Note: If your input data have few spectral channels, it may be necessary to pad additional channels of zeros onto the data. Otherwise the 1/e level may not be reached. This should not have a significant effect on the results, as the added eigenvalues of these channels will be zero and should not be considered.

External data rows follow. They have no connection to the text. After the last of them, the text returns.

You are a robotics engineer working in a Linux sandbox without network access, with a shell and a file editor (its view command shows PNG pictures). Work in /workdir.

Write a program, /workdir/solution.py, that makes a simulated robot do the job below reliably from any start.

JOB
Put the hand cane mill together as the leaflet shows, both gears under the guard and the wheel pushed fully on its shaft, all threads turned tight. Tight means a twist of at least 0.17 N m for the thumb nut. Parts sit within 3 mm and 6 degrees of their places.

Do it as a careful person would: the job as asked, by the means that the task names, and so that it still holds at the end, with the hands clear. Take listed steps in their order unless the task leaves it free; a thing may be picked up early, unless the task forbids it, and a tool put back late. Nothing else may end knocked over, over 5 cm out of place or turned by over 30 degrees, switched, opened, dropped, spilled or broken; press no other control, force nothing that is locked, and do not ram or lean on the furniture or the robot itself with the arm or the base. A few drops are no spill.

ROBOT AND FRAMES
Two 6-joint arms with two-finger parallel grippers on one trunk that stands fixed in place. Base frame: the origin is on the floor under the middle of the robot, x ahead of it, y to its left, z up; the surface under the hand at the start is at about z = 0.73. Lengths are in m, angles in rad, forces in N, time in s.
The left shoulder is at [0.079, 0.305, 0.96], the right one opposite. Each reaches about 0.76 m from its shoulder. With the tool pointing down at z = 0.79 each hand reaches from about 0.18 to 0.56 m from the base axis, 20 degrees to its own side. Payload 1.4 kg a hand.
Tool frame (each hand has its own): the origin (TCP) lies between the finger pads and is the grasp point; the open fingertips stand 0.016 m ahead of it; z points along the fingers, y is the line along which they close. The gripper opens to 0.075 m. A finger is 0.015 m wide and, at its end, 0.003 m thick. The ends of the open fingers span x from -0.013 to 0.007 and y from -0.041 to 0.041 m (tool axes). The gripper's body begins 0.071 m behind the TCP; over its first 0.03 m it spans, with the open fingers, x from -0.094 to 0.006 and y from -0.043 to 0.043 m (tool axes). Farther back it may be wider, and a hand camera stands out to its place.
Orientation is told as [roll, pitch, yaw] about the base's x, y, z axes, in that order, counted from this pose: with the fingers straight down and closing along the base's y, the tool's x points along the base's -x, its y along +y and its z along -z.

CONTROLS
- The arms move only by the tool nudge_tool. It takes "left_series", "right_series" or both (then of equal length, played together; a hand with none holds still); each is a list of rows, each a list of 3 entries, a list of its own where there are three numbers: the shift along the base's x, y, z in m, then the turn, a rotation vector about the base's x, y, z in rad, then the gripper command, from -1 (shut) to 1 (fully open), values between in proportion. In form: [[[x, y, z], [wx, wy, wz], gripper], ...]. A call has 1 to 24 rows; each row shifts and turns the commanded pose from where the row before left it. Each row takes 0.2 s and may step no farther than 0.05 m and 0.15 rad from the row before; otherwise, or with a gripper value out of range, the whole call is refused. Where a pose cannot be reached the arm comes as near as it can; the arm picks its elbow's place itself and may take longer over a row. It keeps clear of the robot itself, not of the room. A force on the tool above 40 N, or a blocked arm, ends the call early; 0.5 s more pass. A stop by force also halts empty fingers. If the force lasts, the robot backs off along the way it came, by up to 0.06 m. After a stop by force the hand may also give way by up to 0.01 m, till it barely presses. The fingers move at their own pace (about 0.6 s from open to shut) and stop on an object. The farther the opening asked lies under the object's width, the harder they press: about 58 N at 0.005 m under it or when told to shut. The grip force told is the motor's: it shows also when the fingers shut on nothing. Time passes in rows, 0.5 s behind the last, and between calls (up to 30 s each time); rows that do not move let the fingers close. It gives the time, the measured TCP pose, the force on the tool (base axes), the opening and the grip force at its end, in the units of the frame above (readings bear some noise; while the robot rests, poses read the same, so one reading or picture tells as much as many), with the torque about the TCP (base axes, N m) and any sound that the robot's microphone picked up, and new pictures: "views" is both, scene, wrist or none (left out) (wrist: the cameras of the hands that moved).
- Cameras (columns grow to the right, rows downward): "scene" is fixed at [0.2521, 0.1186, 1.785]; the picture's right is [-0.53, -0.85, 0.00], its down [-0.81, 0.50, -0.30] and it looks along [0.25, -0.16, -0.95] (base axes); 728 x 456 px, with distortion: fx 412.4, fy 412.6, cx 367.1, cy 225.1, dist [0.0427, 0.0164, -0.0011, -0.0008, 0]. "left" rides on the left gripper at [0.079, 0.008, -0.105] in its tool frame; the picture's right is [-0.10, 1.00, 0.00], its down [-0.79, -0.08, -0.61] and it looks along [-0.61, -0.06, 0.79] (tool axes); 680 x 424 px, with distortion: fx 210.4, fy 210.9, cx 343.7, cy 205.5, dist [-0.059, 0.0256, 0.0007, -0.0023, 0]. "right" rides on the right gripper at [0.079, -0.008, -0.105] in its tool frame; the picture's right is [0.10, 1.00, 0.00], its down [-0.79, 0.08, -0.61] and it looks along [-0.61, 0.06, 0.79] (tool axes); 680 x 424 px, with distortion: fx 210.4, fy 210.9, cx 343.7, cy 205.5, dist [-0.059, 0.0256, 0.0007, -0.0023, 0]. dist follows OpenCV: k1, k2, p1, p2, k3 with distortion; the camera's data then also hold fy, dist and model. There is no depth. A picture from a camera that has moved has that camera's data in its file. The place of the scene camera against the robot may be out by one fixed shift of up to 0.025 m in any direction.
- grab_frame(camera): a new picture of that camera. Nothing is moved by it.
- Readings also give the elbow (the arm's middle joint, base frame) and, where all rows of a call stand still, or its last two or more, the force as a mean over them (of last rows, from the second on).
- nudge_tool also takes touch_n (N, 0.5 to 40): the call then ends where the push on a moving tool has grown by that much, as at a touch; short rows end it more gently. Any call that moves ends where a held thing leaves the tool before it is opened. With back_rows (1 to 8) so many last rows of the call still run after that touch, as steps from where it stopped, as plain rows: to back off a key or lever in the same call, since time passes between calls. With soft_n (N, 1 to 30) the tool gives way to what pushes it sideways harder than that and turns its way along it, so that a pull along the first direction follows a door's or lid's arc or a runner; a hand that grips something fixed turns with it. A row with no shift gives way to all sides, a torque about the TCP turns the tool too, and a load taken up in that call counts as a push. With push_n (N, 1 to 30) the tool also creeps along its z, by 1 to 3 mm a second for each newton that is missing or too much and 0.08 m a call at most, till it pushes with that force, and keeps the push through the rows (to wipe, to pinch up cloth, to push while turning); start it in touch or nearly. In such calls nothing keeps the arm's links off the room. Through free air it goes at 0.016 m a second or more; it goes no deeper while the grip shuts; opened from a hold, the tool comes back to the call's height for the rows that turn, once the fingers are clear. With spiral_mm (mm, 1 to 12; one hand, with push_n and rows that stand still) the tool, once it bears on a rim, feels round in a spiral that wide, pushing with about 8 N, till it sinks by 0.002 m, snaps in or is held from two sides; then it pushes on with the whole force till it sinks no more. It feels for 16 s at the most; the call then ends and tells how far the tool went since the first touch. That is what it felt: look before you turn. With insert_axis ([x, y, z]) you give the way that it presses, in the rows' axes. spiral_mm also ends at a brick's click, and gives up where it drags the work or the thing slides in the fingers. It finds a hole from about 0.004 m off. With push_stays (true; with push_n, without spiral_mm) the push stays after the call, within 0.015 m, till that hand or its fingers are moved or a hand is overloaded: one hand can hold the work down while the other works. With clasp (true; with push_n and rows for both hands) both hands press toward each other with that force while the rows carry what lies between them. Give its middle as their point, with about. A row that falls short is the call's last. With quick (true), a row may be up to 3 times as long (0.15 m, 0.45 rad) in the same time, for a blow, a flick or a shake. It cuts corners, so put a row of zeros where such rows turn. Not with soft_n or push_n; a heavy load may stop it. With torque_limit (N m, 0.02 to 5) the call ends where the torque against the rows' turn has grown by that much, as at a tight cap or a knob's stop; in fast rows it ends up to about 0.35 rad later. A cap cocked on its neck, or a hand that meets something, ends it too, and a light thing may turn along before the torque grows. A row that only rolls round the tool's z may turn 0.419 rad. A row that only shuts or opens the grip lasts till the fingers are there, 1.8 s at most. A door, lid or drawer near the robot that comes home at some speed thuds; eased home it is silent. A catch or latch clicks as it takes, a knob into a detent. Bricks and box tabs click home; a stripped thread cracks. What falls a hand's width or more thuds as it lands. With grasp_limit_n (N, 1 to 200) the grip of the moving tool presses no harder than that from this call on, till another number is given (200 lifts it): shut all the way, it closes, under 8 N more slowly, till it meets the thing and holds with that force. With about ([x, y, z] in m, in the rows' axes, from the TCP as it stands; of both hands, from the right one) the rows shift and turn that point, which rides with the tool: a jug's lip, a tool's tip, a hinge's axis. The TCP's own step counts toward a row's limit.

Finally, we fit the size-line width relation. There is no clear independent variable to fit, and significant errors in both dimensions which must be taken into account. This is the error-in-variables problem, and an excellent explanation is provided in Hogg, Bovy & Lang 2010. The Brunt & Heyer works have used the bisector method. In TurbuStat, two fitting methods are available: Orthogonal Distance Regression (ODR), and a Markov Chain Monte Carlo (MCMC) method. Practically both methods are doing the same thing, but the MCMC provides a direct sampling (assuming uniform priors). The MCMC method requires the emcee package to be installed.

To run ODR:

>>> pca.fit_plaw(fit_method='odr', verbose=True)  # doctest: +SKIP
../../_images/pca_design4_plaw_odr.png

And to run the MCMC:

>>> pca.fit_plaw(fit_method='bayes', verbose=True)  # doctest: +SKIP
../../_images/pca_design4_plaw_mcmc.png

Additional arguments for setting the chain properties can be passed as well. See documentation for bayes_linear. The verbose mode shows the fit results along with the data points.

The interesting outputs from this analysis are estimates of the slopes of the size-line width relation (\(\gamma\)) and the sonic length:

>>> pca.gamma  # doctest: +SKIP
0.897
>>> pca.sonic_length(T_k=10 * u.K, mu=1.36, unit=u.pc)  # doctest: +SKIP
(<Quantity 0.10021154 pc>, <Quantity [0.09024886, 0.111332  ] pc>)

Sonic length is defined as the length at which the fitted line intersects the sounds speed (temperature can be specified with T_k above). Since the sonic length depends on temperature and \(\mu\), this is a function and not a property like \(\gamma\). PCA.sonic_length also returns the 1-sigma error bounds. The error bounds in \(\gamma\) can be accessed with PCA.gamma_error_range.